Reposted from The Art Newspaper
A new survey of more than 750 museum directors in the US has confirmed that one out of three institutions may shut down permanently as a result of financial troubles related to the coronavirus pandemic, the American Alliance of Museums (AAM) reported today.
The survey data, collected throughout the month of June, verifies early projections of the economic damage wrought by the shutdowns of thousands of museums across the country since March to limit contagion and by the loss of aid from donors and governments.
The survey found that 33% of museum directors believed there was a “significant risk” of closing permanently or that they “didn’t know” if they would survive the economic crisis.
The closures obliterated ticket, gift-shop, event-rental and other income on which their institutions depend, and after reopening museums are expected to draw far fewer visitors than they did before the pandemic.
“Museum revenue disappeared overnight when the pandemic closed all cultural institutions, and sadly, many will never recover,” says Laura Lott, the president and chief executive of the museum alliance. “Even with a partial reopening in the coming months, costs will outweigh revenue and there is no financial safety net for many museums.”
She adds: “The permanent closure of 12,000 museums will be devastating for communities, economies, education systems and our cultural history.”
The data showed that 87% of museums have 12 months or less remaining in their operating reserves, and that 56% have enough to operate for less than six months. Around 64% of directors predicted reductions in education, programming or other services to the public due to significant budget cuts.
A total of 37% of respondents expected to lose 21 to 40% of their operating income this year, while 30% expected to lose up to 20%, 22% expected to lose 41 to 60% and 10% expected to lose 61 to 80%.
The survey drew on a broad cross section of museums. Of the institutions surveyed, 31% were history museums or historical societies, 20% were art museums and 12% were historic houses or historic sites. Children’s, science and technology, natural history and other categories like aboretums, zoos, aquariums and specialised museums made up the remainder.
The largest share of the respondents, 17%, had operating expenses of $1m to $3m, followed by 14% with $500,001 to $1m, 14% with $100,001 to $250,000 and 13% with $3m to $10m.
Lott says that the museums at greatest risk include children’s museums and science centers, 40 to 50 percent of which are unsure whether they can survive. “They’re very reliant on ticket income and very tactile,” which presents challenges for operating safely during the coronavirus pandemic, she notes. Midsize museums with operating budgets in the $5m to $10m range are in many cases at peril as well, she adds, because “they were trying to expand their profile and punching above their weight and operating on thin margins.”
The overwhelming majority of the museums had reopened or planned to do so by the end of July: 15% in May, 42% in June and 27% in July.

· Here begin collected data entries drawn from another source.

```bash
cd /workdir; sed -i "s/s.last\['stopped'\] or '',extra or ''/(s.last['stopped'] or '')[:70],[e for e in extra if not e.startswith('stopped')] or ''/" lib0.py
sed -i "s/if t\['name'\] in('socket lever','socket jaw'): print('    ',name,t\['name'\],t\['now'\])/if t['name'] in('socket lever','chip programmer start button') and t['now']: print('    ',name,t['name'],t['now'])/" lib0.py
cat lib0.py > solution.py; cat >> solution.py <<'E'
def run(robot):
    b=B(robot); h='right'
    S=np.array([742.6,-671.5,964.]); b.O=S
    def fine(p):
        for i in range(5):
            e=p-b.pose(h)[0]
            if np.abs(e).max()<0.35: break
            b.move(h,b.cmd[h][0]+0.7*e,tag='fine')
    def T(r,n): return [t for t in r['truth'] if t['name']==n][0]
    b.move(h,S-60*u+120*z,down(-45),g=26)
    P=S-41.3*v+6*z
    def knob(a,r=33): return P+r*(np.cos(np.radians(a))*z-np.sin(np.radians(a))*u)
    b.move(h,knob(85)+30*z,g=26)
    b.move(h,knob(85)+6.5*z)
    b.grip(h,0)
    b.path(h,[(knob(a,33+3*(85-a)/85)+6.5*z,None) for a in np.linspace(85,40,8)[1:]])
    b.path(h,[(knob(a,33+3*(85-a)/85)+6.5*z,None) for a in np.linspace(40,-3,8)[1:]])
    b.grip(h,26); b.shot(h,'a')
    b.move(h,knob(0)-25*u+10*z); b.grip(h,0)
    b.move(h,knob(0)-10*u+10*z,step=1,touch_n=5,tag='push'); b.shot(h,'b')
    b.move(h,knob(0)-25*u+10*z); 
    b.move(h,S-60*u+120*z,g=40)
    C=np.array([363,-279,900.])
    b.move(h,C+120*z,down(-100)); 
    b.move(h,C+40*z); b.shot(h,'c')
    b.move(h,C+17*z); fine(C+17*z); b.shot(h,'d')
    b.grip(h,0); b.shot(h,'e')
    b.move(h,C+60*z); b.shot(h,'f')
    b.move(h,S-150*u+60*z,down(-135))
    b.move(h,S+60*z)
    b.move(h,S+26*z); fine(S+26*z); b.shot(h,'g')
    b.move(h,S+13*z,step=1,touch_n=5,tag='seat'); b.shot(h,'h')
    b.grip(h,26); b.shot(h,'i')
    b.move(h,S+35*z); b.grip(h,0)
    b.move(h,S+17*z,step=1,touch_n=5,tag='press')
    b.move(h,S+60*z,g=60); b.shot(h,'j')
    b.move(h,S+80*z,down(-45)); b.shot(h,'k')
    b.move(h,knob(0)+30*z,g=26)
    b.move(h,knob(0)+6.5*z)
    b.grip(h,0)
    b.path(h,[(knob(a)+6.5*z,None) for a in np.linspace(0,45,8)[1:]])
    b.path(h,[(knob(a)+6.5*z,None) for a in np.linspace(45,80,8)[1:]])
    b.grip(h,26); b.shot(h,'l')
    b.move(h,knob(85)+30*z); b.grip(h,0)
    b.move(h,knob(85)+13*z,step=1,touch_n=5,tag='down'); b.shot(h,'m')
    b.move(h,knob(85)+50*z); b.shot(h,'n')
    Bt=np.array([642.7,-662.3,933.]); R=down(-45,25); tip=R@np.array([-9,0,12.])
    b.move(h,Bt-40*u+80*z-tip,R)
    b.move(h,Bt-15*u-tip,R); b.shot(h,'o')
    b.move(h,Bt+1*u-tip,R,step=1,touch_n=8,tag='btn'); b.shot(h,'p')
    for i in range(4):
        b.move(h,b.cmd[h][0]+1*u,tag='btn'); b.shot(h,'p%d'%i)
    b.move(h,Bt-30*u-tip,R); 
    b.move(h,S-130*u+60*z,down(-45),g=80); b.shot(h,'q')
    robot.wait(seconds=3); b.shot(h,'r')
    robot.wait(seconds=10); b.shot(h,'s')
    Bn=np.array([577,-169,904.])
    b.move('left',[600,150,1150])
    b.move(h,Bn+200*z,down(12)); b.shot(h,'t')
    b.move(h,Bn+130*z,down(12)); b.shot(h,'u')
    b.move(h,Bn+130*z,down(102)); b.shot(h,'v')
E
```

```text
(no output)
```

Yet some openings have been reversed by the recent leap in coronavirus cases in states including Arizona, Texas, California and Florida, Lott notes: The Arizona Science Center in Phoenix, for example, closed again after the state experienced a surge in coronavirus cases and hospitalisations, she says.
The survey found that 56% of the museums had not furloughed or laid off any staff members. However, 26% had furloughed part-time employees, 16% had laid off part-time employees, 15% had furloughed full-timers and 11% had laid off full-timers. Altogether, 41% had reopened or foresaw reopening with reduced staff and another 10% said they were not sure they could maintain their staff numbers.
In a positive sign, the survey demonstrated how US museums have resolved to serve their constituencies online during their closures and community lockdowns. A total of 75% of museum directors reported that their institutions had provided educational resources to children, parents and teachers while they were closed, and 64% provided entertainment and other activities. Video lectures were provided by 60%, educational resources for college students were furnished by 54% and enhanced access to digitised collection resources were provided by 43%. “The bright spot is that museums leapt into action in March and found ways to deliver on their mission,” says Lott.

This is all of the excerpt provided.